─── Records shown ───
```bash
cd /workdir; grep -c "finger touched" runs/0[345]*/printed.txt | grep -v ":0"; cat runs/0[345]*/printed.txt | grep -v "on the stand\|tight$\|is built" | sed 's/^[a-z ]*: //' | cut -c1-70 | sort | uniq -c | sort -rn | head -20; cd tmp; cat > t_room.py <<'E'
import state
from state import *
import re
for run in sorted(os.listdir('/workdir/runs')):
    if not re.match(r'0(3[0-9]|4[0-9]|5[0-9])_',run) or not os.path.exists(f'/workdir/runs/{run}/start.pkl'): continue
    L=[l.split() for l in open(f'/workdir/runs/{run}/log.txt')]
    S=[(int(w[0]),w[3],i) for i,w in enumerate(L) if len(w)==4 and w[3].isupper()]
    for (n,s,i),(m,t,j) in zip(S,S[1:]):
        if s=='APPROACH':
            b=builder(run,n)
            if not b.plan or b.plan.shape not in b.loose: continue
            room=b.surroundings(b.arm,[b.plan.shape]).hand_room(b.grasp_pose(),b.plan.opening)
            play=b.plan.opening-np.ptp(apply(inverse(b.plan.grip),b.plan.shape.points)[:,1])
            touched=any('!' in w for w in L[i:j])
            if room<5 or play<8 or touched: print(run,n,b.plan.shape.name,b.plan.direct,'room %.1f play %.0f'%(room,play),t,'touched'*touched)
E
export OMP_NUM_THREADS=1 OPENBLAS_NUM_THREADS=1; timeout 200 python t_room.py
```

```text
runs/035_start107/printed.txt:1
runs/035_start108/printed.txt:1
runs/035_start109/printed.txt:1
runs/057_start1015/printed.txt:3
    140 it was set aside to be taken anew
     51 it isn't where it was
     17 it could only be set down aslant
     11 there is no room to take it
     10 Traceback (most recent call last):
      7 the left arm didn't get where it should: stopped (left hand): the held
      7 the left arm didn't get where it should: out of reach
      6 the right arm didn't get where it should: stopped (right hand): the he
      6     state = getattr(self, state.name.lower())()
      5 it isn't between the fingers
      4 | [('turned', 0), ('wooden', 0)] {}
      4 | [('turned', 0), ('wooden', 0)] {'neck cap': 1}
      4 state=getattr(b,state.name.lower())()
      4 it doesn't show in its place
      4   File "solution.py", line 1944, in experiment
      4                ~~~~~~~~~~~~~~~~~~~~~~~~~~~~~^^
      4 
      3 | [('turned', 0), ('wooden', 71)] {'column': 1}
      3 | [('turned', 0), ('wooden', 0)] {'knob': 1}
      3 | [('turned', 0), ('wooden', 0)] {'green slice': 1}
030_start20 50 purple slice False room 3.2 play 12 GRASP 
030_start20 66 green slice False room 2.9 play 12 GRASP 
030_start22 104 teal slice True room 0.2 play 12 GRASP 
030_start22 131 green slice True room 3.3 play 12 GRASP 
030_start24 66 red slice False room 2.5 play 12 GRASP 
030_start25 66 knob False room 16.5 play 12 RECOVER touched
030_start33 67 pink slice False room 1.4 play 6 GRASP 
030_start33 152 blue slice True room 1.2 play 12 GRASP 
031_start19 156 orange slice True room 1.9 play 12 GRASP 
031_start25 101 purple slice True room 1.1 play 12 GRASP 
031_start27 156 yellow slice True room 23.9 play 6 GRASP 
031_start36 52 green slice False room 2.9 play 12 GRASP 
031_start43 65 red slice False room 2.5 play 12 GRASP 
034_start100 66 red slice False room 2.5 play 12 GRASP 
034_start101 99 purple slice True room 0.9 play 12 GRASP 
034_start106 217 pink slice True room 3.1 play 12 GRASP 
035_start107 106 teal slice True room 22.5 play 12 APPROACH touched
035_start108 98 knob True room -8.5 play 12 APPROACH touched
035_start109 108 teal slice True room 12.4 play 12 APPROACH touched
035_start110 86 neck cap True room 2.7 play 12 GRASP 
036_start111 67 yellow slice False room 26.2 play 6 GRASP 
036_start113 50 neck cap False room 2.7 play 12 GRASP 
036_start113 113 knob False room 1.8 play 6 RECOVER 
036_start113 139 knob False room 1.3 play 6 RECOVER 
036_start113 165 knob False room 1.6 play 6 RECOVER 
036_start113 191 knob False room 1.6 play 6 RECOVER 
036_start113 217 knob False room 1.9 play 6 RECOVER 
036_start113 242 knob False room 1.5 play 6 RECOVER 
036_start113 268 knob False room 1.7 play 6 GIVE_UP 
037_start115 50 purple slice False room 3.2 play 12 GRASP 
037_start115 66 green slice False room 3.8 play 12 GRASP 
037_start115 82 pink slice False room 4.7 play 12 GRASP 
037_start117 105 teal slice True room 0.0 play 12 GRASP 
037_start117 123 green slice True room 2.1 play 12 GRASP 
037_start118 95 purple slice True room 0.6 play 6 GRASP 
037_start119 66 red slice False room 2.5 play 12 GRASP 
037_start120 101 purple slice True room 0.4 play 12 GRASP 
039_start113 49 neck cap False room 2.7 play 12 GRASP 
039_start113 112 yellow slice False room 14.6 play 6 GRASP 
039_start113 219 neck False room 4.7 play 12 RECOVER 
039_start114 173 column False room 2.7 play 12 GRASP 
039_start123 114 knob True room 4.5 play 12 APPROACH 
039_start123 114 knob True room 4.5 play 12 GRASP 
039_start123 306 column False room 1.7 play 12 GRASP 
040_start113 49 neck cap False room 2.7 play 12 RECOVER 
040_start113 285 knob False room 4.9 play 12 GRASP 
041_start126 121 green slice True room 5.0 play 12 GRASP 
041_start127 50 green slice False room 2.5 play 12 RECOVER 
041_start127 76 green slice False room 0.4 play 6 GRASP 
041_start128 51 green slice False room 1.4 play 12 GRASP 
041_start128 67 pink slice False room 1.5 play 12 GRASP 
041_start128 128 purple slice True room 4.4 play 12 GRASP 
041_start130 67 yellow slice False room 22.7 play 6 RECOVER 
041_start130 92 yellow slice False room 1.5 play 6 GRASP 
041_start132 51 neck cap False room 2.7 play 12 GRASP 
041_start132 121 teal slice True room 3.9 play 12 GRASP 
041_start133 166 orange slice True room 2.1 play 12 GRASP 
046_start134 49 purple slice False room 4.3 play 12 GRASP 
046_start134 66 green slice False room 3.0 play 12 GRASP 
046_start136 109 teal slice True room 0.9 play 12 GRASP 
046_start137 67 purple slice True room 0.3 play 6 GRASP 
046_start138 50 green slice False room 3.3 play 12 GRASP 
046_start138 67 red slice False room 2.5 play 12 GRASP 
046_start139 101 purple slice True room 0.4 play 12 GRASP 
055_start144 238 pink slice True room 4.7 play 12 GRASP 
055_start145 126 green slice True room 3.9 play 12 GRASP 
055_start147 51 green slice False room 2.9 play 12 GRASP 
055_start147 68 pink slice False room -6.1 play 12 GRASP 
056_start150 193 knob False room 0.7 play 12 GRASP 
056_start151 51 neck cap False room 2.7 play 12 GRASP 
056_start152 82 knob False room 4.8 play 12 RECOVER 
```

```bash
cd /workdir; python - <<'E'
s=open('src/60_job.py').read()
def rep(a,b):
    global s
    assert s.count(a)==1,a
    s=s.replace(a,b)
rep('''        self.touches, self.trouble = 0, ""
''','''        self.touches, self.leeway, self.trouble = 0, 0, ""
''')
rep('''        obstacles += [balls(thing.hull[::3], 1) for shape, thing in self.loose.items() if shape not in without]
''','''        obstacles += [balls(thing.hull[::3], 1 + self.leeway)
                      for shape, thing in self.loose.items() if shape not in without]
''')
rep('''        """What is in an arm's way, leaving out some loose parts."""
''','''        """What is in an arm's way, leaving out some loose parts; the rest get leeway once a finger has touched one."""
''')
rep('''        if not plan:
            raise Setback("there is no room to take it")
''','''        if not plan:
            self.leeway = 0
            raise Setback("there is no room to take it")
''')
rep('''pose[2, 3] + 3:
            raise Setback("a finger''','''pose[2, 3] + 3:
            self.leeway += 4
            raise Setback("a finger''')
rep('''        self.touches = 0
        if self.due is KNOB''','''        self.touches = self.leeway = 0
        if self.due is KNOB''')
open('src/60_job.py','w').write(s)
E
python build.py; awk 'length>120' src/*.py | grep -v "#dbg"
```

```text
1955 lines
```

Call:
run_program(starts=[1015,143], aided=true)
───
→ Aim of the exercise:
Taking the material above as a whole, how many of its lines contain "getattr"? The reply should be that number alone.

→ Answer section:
2